Public finance has a critical role to play in mitigation by helping to catalyse larger private investments,. The real need is estimated to exceed $1 trillion globally, if we are to limit the temperature increase below 2 degrees Celsius. Developed countries are kidding themselves if they think limiting the provision of public finance to a minor proportion of the $100 billion will leverage this scale of change. If we are serious, it’s obvious that far more than $100 billion in public finance is needed for mitigation alone. Now as for adaptation, the world’s poorest countries and communities will require public finance since private finance will favour mitigation. This will increase the already neglected adaptation gap in the world’s poorest countries.
Last month the US special climate envoy said, ‘No step change in overall levels of public funding from developed countries is likely to come anytime soon.
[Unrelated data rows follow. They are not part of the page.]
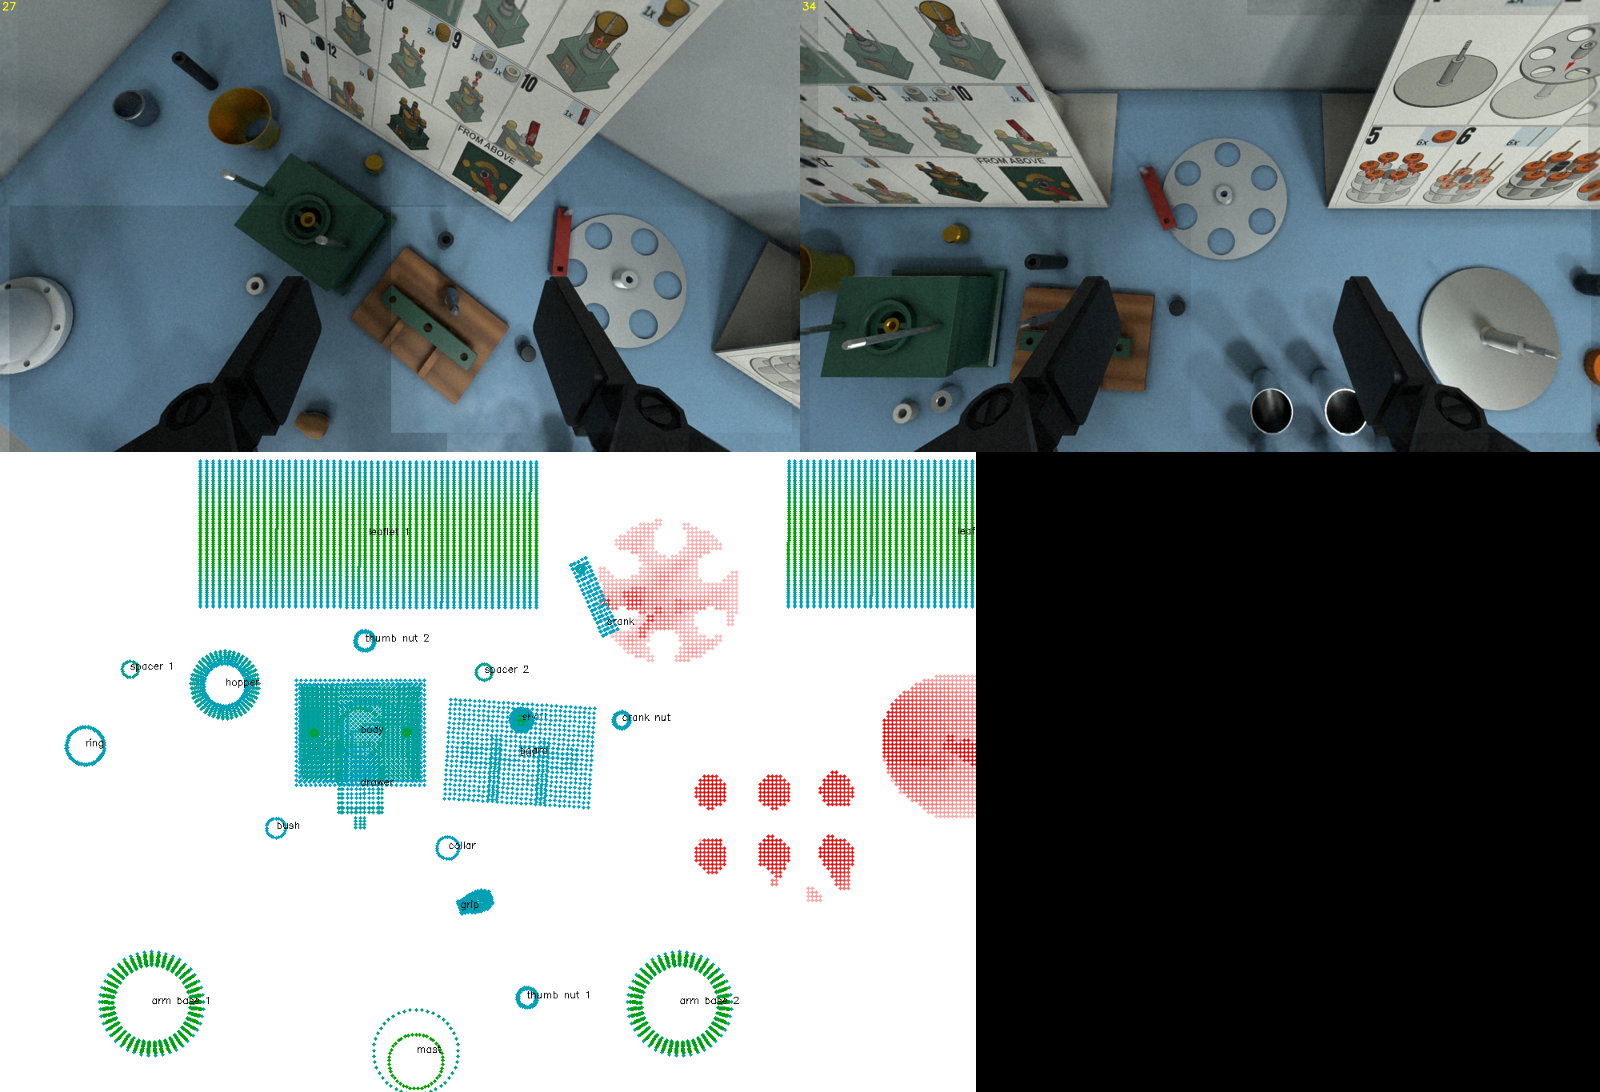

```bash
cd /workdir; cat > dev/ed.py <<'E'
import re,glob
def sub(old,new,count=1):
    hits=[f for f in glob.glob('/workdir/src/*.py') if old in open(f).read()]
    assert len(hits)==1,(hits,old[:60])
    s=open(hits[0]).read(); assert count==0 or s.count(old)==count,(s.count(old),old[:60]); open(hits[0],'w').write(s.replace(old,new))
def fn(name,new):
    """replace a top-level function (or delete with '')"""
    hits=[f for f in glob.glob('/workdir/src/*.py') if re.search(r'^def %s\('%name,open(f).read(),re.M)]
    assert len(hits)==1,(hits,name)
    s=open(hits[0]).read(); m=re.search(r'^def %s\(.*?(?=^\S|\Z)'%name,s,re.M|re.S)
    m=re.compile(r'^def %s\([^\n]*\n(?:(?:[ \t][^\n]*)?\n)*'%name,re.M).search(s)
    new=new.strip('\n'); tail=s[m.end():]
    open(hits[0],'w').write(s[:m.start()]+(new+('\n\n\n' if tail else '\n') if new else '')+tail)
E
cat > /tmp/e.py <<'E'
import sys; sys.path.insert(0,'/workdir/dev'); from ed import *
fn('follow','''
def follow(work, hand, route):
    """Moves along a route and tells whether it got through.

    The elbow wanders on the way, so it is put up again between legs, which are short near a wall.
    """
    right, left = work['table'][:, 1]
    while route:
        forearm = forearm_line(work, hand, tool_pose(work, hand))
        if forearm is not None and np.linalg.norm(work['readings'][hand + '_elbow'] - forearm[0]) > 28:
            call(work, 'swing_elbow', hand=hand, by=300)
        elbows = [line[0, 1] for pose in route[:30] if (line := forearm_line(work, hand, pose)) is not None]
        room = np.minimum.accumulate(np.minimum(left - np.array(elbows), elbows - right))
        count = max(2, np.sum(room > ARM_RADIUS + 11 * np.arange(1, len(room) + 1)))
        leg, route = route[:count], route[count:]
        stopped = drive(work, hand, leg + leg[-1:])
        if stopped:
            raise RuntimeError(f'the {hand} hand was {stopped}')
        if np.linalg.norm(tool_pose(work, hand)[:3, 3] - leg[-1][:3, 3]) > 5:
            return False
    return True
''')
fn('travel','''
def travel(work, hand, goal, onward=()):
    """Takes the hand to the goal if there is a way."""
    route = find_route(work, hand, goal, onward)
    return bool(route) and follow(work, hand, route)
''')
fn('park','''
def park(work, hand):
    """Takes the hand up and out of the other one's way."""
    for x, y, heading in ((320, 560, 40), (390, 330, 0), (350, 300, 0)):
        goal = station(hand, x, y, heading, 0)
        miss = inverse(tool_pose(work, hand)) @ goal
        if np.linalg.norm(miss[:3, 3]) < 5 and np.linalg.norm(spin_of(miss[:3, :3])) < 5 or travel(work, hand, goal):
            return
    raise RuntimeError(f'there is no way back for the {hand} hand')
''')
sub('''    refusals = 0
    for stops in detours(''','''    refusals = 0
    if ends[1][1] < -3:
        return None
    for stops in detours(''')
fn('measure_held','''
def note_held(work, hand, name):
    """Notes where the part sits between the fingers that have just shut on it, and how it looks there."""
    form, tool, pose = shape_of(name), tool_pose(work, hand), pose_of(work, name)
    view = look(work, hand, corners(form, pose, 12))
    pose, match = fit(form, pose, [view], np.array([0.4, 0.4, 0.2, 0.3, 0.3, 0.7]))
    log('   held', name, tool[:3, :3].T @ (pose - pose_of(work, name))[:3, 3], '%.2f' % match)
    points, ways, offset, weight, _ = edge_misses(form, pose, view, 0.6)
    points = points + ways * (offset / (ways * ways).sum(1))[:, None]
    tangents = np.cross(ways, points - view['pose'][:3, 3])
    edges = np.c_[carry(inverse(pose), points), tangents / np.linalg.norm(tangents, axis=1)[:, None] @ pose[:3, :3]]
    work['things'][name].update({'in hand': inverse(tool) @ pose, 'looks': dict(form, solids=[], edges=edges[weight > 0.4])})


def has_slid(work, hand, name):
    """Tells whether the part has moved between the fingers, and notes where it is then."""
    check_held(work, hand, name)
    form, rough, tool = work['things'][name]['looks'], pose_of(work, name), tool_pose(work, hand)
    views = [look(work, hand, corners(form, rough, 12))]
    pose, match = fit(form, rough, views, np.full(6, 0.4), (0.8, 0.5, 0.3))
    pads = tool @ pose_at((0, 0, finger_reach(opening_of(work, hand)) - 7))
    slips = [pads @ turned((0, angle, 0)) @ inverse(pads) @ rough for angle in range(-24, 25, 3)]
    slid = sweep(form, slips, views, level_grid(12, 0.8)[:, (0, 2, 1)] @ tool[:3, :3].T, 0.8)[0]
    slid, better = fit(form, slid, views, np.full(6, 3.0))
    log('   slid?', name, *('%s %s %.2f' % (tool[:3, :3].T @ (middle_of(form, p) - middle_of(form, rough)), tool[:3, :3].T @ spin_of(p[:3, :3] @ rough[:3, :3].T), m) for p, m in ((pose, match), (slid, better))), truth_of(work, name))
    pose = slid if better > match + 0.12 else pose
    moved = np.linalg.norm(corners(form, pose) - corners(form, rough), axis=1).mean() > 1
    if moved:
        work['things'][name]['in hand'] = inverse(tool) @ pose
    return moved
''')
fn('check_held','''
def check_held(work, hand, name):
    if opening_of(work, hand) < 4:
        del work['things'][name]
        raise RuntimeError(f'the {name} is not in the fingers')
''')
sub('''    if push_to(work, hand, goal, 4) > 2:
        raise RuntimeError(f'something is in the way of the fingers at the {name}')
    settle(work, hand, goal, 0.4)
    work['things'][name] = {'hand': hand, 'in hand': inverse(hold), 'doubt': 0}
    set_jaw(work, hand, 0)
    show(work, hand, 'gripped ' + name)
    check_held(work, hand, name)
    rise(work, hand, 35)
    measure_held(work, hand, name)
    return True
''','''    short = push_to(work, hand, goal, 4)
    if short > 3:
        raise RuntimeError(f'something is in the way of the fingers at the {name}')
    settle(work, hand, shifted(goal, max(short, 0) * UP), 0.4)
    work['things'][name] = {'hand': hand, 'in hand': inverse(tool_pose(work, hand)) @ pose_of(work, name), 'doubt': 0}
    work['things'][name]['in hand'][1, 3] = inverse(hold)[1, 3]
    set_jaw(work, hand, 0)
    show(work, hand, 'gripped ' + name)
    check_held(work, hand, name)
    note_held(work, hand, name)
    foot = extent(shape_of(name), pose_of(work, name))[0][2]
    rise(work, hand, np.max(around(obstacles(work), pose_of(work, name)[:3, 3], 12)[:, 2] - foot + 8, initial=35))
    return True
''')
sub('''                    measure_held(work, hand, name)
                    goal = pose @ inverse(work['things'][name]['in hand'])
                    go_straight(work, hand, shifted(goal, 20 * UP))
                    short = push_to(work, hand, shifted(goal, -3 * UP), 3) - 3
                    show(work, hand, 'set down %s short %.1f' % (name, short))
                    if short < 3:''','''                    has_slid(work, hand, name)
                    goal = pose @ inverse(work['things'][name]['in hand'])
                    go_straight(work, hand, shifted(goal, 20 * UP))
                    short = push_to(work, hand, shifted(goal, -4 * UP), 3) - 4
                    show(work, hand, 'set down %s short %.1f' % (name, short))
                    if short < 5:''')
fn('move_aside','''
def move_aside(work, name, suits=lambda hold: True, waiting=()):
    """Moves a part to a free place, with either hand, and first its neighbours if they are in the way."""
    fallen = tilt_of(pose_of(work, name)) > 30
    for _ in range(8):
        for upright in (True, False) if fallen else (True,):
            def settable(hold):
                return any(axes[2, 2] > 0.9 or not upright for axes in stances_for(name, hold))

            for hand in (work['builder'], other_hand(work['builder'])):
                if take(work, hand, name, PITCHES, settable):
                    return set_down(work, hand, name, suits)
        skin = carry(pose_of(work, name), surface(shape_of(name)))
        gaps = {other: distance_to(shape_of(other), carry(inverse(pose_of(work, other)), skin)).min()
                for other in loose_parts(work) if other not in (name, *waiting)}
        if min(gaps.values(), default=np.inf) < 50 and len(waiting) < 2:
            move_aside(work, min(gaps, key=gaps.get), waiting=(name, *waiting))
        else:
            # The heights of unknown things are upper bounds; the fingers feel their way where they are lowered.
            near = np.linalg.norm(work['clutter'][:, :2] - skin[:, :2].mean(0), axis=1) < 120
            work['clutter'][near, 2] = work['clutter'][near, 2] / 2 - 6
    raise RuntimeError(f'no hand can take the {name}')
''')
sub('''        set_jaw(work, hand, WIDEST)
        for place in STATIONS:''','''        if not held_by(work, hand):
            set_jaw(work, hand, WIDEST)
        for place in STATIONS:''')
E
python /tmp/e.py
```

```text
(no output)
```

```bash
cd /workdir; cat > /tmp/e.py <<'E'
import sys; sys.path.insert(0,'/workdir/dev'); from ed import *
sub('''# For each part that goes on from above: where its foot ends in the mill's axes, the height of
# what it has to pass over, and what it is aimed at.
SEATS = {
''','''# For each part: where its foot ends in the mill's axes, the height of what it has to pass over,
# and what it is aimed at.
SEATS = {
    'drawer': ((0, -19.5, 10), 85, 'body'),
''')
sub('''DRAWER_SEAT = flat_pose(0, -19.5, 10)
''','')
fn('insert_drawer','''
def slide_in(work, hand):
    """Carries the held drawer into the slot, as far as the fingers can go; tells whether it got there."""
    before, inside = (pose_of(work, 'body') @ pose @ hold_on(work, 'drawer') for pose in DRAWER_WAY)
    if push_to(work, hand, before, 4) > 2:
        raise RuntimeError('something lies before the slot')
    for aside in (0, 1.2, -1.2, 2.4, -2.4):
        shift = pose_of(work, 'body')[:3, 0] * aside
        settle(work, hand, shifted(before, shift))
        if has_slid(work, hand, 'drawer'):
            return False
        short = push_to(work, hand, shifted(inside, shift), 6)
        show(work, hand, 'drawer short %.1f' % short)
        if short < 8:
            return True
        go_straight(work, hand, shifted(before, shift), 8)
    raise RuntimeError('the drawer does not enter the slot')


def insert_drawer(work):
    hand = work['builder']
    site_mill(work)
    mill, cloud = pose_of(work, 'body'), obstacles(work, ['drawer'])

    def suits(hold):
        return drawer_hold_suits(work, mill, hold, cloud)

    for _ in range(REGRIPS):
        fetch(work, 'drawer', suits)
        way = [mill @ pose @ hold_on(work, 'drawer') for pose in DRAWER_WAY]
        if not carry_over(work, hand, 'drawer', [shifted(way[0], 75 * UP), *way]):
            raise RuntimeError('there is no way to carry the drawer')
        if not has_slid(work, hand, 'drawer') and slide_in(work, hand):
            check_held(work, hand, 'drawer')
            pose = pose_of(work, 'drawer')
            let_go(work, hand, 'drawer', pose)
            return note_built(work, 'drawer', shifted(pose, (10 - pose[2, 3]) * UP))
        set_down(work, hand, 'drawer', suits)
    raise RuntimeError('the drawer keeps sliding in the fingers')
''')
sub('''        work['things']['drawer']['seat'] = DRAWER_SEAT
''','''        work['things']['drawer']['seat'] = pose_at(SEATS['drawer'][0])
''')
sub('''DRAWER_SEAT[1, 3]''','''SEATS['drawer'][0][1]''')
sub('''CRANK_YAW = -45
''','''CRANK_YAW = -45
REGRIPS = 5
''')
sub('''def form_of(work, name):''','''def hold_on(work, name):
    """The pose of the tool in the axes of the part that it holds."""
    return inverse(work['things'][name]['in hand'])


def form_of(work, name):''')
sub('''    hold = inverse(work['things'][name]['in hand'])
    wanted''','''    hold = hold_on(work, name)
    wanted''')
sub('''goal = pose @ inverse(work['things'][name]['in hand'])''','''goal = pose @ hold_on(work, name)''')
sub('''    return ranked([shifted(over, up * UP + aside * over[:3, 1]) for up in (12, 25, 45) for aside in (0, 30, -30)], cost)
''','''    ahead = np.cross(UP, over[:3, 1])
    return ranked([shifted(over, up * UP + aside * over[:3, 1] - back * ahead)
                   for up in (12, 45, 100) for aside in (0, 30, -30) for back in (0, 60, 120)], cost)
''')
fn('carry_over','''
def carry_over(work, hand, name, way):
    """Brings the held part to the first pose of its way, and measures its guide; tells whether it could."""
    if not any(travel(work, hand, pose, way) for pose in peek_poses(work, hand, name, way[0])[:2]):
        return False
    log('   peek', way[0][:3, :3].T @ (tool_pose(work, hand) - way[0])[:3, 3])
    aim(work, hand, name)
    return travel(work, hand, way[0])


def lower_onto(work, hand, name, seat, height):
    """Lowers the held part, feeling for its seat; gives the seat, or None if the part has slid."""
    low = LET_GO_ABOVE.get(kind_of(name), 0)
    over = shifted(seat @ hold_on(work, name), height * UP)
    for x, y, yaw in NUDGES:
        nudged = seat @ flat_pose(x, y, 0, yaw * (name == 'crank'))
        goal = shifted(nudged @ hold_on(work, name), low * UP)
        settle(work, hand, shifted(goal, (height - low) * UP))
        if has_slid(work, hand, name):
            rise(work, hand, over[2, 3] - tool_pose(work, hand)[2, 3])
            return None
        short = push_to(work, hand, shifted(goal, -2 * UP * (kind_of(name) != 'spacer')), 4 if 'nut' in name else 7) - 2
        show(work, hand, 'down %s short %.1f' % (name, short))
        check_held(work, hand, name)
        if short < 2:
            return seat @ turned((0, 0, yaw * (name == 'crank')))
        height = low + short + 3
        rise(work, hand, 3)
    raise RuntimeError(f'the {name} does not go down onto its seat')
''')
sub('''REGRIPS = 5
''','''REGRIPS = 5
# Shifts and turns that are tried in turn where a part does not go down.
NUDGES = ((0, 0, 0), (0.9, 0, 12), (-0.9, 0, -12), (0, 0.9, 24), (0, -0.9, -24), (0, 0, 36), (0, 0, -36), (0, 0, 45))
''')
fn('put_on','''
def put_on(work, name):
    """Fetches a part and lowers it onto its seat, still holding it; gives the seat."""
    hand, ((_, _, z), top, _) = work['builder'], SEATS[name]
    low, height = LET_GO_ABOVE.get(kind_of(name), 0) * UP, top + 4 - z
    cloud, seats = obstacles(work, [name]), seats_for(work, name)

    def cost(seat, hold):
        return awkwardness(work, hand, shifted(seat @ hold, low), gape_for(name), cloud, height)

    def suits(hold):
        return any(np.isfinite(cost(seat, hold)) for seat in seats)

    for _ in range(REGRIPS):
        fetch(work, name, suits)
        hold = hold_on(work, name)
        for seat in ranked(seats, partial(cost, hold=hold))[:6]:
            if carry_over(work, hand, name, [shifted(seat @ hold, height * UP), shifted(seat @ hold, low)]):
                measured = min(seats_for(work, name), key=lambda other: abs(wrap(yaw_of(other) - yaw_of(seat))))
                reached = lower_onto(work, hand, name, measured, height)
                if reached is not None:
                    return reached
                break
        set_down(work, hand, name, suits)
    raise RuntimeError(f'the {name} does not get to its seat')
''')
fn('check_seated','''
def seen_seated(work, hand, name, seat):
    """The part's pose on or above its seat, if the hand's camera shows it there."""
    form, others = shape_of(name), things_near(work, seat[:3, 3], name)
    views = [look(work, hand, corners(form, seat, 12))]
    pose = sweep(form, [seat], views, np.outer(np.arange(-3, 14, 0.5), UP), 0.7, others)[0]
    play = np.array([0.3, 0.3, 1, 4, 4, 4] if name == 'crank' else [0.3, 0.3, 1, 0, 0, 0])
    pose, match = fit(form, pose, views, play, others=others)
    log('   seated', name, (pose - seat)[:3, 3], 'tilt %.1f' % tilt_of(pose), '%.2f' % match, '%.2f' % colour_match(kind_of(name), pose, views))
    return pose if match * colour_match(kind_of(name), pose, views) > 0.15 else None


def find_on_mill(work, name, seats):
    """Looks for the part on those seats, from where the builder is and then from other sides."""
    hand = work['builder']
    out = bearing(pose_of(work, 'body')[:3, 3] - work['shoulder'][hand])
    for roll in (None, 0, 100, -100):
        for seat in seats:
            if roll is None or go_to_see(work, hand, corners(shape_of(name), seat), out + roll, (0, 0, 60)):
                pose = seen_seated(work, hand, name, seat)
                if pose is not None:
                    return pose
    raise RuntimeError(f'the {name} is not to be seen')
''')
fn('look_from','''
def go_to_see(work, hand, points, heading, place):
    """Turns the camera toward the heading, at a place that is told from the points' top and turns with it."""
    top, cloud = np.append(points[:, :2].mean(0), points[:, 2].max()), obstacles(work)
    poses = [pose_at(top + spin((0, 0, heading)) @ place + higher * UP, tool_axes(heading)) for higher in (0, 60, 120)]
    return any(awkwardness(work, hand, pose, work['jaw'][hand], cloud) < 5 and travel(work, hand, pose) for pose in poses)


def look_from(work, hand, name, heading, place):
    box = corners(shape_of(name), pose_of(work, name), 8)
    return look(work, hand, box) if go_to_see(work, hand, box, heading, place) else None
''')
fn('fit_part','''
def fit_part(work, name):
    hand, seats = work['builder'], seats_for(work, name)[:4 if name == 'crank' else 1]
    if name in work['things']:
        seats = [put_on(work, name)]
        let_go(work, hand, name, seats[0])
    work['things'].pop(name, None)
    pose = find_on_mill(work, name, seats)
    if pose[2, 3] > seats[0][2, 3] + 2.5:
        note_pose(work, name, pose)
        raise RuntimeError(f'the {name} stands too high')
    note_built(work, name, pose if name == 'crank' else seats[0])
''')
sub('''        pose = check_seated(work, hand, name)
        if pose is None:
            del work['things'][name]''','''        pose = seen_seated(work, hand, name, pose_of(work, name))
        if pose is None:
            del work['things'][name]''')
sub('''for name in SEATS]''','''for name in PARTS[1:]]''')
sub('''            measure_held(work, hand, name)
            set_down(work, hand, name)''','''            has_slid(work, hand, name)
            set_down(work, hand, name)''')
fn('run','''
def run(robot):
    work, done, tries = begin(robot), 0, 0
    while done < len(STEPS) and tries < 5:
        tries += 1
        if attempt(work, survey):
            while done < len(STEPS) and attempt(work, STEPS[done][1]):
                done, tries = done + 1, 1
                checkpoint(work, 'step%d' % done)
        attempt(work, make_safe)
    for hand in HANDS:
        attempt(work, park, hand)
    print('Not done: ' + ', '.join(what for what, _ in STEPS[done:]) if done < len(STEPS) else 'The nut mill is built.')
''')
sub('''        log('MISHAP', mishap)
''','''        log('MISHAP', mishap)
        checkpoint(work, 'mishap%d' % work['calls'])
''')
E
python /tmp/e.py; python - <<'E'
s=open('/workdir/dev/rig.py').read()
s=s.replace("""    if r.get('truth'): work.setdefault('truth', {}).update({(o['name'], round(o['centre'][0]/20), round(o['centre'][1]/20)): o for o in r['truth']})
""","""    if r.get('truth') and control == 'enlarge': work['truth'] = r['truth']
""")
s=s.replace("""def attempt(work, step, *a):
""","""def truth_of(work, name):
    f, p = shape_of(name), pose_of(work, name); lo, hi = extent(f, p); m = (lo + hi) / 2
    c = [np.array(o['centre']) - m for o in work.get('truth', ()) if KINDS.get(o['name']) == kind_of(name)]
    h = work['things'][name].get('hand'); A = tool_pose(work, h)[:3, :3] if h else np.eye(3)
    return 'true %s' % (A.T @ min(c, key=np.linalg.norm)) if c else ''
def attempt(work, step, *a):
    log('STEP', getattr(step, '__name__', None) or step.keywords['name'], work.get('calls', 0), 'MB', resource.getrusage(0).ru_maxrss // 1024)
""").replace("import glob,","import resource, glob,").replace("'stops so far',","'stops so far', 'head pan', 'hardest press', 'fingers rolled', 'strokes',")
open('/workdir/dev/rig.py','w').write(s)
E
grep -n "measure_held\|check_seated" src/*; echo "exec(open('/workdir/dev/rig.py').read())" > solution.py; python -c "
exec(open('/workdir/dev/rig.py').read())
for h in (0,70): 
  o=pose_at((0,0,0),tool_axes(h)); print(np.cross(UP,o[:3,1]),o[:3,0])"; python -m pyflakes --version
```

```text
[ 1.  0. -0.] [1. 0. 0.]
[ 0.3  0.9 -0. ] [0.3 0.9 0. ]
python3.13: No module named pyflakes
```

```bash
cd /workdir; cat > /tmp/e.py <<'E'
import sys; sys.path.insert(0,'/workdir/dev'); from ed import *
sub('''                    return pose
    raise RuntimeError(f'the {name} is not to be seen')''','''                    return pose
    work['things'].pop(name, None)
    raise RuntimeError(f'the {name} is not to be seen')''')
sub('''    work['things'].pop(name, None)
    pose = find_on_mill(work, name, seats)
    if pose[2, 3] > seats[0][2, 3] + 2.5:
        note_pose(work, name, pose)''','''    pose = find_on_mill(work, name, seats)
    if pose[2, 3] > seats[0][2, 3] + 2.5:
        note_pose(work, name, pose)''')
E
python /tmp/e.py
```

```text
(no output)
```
The fiscal reality of the United States and other developed countries is not going to allow it’.
But let us remind the developed country Parties of three other ‘fiscal realities’. The first is the devastation caused by Typhoon Haiyan, which should serve as a wake-up call that scaled up public finance is vital to support resilience in the world’s most vulnerable countries.
The second is that developed countries are subsidising fossil fuel energy with by at least $58 billion each year, which could instead be channelled for international climate finance. The money is there, what’s lacking is the political will to drive solutions forward.
Finally, developed countries urgently need to grasp the reality that their myopic focus on private finance will not help build trust and momentum. Instead, failure to scale up public finance is a source of considerable unease among developing countries, and risks derailing an effective 2015 outcome.